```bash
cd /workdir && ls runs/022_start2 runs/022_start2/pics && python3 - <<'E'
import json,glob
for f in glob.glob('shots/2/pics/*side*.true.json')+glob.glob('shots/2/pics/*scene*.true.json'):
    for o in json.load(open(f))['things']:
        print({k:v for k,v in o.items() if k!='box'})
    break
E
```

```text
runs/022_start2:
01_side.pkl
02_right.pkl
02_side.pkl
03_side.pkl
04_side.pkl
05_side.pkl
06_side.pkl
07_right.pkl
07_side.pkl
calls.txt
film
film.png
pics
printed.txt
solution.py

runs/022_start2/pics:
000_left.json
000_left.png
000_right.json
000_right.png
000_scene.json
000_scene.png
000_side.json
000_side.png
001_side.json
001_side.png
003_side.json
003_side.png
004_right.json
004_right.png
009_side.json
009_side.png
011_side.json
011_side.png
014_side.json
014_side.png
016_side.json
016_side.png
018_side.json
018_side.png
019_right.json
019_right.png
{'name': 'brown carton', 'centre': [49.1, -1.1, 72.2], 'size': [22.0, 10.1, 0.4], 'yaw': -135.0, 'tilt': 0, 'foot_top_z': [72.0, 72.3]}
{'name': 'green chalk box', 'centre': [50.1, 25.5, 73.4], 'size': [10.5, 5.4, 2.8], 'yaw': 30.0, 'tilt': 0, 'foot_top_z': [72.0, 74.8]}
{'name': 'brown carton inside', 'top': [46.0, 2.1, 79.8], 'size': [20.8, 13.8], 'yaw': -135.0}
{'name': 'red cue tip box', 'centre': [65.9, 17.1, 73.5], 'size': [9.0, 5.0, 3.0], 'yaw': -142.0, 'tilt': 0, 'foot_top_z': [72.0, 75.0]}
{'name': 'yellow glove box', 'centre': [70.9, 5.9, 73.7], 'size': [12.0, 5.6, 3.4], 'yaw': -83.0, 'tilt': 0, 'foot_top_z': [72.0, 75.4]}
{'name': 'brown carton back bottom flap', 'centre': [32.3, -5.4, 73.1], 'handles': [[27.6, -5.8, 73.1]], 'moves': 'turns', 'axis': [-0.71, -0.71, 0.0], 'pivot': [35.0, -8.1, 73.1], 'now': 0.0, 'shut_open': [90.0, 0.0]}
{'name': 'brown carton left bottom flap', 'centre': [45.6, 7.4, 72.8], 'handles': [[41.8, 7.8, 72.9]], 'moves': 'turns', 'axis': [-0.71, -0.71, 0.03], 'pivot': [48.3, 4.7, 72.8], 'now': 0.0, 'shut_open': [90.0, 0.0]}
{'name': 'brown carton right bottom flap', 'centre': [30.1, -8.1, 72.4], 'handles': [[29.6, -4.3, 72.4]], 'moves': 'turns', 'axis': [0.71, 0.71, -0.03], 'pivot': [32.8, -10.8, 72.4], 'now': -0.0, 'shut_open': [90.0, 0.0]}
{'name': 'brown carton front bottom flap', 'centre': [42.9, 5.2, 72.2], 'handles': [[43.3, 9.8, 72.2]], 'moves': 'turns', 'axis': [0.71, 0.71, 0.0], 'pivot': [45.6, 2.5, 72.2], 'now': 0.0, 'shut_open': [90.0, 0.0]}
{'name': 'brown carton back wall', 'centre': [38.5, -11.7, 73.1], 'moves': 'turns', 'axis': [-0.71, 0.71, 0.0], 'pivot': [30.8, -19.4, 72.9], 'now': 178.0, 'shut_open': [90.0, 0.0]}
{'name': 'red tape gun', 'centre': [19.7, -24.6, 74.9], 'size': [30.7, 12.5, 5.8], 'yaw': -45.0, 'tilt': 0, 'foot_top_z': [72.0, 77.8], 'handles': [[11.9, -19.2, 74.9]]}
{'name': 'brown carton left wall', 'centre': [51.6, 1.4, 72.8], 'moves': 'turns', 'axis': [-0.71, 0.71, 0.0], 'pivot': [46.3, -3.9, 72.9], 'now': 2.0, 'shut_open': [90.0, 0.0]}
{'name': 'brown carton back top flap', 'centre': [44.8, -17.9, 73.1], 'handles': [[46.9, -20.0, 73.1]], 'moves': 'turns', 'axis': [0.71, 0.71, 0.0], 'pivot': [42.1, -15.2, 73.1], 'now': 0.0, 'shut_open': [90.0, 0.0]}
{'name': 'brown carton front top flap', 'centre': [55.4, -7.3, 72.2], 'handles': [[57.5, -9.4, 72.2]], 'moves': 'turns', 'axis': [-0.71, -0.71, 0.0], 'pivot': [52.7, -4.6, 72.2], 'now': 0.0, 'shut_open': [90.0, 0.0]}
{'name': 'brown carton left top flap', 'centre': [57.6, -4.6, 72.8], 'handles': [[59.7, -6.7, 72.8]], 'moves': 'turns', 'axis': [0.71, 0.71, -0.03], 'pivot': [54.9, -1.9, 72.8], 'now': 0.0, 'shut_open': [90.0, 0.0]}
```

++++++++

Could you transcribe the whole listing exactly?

```bash
cd /workdir && ls runs/022_start2 runs/022_start2/pics && python3 - <<'E'
import json,glob
for f in glob.glob('shots/2/pics/*side*.true.json')+glob.glob('shots/2/pics/*scene*.true.json'):
    for o in json.load(open(f))['things']:
        print({k:v for k,v in o.items() if k!='box'})
    break
E
```

```text
runs/022_start2:
01_side.pkl
02_right.pkl
02_side.pkl
03_side.pkl
04_side.pkl
05_side.pkl
06_side.pkl
07_right.pkl
07_side.pkl
calls.txt
film
film.png
pics
printed.txt
solution.py

runs/022_start2/pics:
000_left.json
000_left.png
000_right.json
000_right.png
000_scene.json
000_scene.png
000_side.json
000_side.png
001_side.json
001_side.png
003_side.json
003_side.png
004_right.json
004_right.png
009_side.json
009_side.png
011_side.json
011_side.png
014_side.json
014_side.png
016_side.json
016_side.png
018_side.json
018_side.png
019_right.json
019_right.png
{'name': 'brown carton', 'centre': [49.1, -1.1, 72.2], 'size': [22.0, 10.1, 0.4], 'yaw': -135.0, 'tilt': 0, 'foot_top_z': [72.0, 72.3]}
{'name': 'green chalk box', 'centre': [50.1, 25.5, 73.4], 'size': [10.5, 5.4, 2.8], 'yaw': 30.0, 'tilt': 0, 'foot_top_z': [72.0, 74.8]}
{'name': 'brown carton inside', 'top': [46.0, 2.1, 79.8], 'size': [20.8, 13.8], 'yaw': -135.0}
{'name': 'red cue tip box', 'centre': [65.9, 17.1, 73.5], 'size': [9.0, 5.0, 3.0], 'yaw': -142.0, 'tilt': 0, 'foot_top_z': [72.0, 75.0]}
{'name': 'yellow glove box', 'centre': [70.9, 5.9, 73.7], 'size': [12.0, 5.6, 3.4], 'yaw': -83.0, 'tilt': 0, 'foot_top_z': [72.0, 75.4]}
{'name': 'brown carton back bottom flap', 'centre': [32.3, -5.4, 73.1], 'handles': [[27.6, -5.8, 73.1]], 'moves': 'turns', 'axis': [-0.71, -0.71, 0.0], 'pivot': [35.0, -8.1, 73.1], 'now': 0.0, 'shut_open': [90.0, 0.0]}
{'name': 'brown carton left bottom flap', 'centre': [45.6, 7.4, 72.8], 'handles': [[41.8, 7.8, 72.9]], 'moves': 'turns', 'axis': [-0.71, -0.71, 0.03], 'pivot': [48.3, 4.7, 72.8], 'now': 0.0, 'shut_open': [90.0, 0.0]}
{'name': 'brown carton right bottom flap', 'centre': [30.1, -8.1, 72.4], 'handles': [[29.6, -4.3, 72.4]], 'moves': 'turns', 'axis': [0.71, 0.71, -0.03], 'pivot': [32.8, -10.8, 72.4], 'now': -0.0, 'shut_open': [90.0, 0.0]}
{'name': 'brown carton front bottom flap', 'centre': [42.9, 5.2, 72.2], 'handles': [[43.3, 9.8, 72.2]], 'moves': 'turns', 'axis': [0.71, 0.71, 0.0], 'pivot': [45.6, 2.5, 72.2], 'now': 0.0, 'shut_open': [90.0, 0.0]}
{'name': 'brown carton back wall', 'centre': [38.5, -11.7, 73.1], 'moves': 'turns', 'axis': [-0.71, 0.71, 0.0], 'pivot': [30.8, -19.4, 72.9], 'now': 178.0, 'shut_open': [90.0, 0.0]}
{'name': 'red tape gun', 'centre': [19.7, -24.6, 74.9], 'size': [30.7, 12.5, 5.8], 'yaw': -45.0, 'tilt': 0, 'foot_top_z': [72.0, 77.8], 'handles': [[11.9, -19.2, 74.9]]}
{'name': 'brown carton left wall', 'centre': [51.6, 1.4, 72.8], 'moves': 'turns', 'axis': [-0.71, 0.71, 0.0], 'pivot': [46.3, -3.9, 72.9], 'now': 2.0, 'shut_open': [90.0, 0.0]}
{'name': 'brown carton back top flap', 'centre': [44.8, -17.9, 73.1], 'handles': [[46.9, -20.0, 73.1]], 'moves': 'turns', 'axis': [0.71, 0.71, 0.0], 'pivot': [42.1, -15.2, 73.1], 'now': 0.0, 'shut_open': [90.0, 0.0]}
{'name': 'brown carton front top flap', 'centre': [55.4, -7.3, 72.2], 'handles': [[57.5, -9.4, 72.2]], 'moves': 'turns', 'axis': [-0.71, -0.71, 0.0], 'pivot': [52.7, -4.6, 72.2], 'now': 0.0, 'shut_open': [90.0, 0.0]}
{'name': 'brown carton left top flap', 'centre': [57.6, -4.6, 72.8], 'handles': [[59.7, -6.7, 72.8]], 'moves': 'turns', 'axis': [0.71, 0.71, -0.03], 'pivot': [54.9, -1.9, 72.8], 'now': 0.0, 'shut_open': [90.0, 0.0]}
```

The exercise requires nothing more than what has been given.